The theorem says that IF a triangle is a right triangle, THEN the sum
of the squares of the two shorter sides equals the square of the
longest side (the hypotenuse).

The converse says the opposite: IF the sum of the squares of the two
shorter sides equals the square of the longest side, THEN the triangle
is a right triangle (and the angle opposite the longest side is the
right angle).

So let's consider a triangle with sides 5, 6, and 7 (to use one
different from your problems). First we want to know if it IS a
triangle in the first place - can you use these lengths to make one?
For that, you use the Triangle Inequality, which says that the sum of
any two sides has to be greater than the third side.
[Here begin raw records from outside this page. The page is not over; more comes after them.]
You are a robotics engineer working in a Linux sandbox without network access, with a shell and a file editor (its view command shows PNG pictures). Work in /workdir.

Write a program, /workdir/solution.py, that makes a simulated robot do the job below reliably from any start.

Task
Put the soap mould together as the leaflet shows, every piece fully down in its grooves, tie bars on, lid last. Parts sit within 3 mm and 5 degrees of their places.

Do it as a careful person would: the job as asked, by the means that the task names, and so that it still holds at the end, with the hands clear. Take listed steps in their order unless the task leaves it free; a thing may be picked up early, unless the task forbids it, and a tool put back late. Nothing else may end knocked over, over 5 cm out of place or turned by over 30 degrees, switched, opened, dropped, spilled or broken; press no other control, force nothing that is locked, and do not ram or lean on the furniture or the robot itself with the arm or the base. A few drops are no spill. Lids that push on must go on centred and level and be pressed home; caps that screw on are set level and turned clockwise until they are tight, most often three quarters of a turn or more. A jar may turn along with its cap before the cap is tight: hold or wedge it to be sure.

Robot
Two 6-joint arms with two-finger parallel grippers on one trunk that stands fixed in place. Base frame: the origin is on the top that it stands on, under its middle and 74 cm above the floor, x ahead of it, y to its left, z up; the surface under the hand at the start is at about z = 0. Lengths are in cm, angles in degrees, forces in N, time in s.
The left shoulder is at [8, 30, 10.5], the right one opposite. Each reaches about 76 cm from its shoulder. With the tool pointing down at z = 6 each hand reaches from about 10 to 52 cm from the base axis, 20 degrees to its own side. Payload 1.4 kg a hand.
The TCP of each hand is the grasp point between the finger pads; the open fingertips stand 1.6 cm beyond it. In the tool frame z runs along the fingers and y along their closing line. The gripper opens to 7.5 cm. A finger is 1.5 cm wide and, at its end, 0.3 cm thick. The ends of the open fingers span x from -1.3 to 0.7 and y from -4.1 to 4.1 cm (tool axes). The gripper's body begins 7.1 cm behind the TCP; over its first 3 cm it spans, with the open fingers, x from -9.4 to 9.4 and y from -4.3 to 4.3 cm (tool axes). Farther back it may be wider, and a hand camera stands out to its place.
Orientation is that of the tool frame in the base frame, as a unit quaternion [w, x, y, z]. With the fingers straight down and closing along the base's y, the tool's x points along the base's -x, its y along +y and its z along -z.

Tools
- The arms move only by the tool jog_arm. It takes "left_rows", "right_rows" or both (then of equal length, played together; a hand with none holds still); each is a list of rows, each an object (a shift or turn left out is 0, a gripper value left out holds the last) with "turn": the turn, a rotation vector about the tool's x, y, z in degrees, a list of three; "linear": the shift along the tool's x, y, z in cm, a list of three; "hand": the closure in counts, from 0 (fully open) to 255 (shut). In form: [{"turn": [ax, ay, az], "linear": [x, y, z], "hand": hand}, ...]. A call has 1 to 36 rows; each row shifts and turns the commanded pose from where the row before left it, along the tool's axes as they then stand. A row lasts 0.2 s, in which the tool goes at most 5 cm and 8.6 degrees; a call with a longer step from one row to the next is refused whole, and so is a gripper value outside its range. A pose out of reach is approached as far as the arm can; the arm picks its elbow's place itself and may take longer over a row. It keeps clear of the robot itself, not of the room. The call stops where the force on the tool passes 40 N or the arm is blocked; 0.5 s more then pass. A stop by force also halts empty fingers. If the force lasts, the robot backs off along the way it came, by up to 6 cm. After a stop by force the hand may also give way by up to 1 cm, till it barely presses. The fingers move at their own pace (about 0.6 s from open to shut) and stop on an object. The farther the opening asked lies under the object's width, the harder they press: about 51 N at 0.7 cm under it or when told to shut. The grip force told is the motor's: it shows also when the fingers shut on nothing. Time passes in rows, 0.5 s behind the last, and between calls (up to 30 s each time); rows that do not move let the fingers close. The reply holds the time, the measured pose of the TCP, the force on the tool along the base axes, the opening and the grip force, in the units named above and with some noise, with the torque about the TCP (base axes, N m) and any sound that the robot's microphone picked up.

Imagine having
three sticks of these lengths. Connect the two shorter sticks with a
flexible hinge, and bend them at different angles. The distance
between the far ends, where the third stick has to go, can vary from
the difference of the two lengths, 6-5=1:

5
+-----------+   <-- third side goes here, length 1
+--------------+
6

to the sum of the lengths, 5 + 6 = 11:

+-----------+-------------+ <-- third side goes all the way across
5            6

Since the longest side is less than 11, we CAN make a triangle.

Now we want to see whether the triangle is right, acute, or obtuse.
That is, is the largest angle a right angle, or less or more than
that? For that, we use the converse of the Pythagorean theorem. Add
the sums of the smaller lengths:

5^2 + 6^2 = 25 + 36 = 61

Then square the longest side:

7^2 = 49

These are NOT equal, so it is not a right triangle.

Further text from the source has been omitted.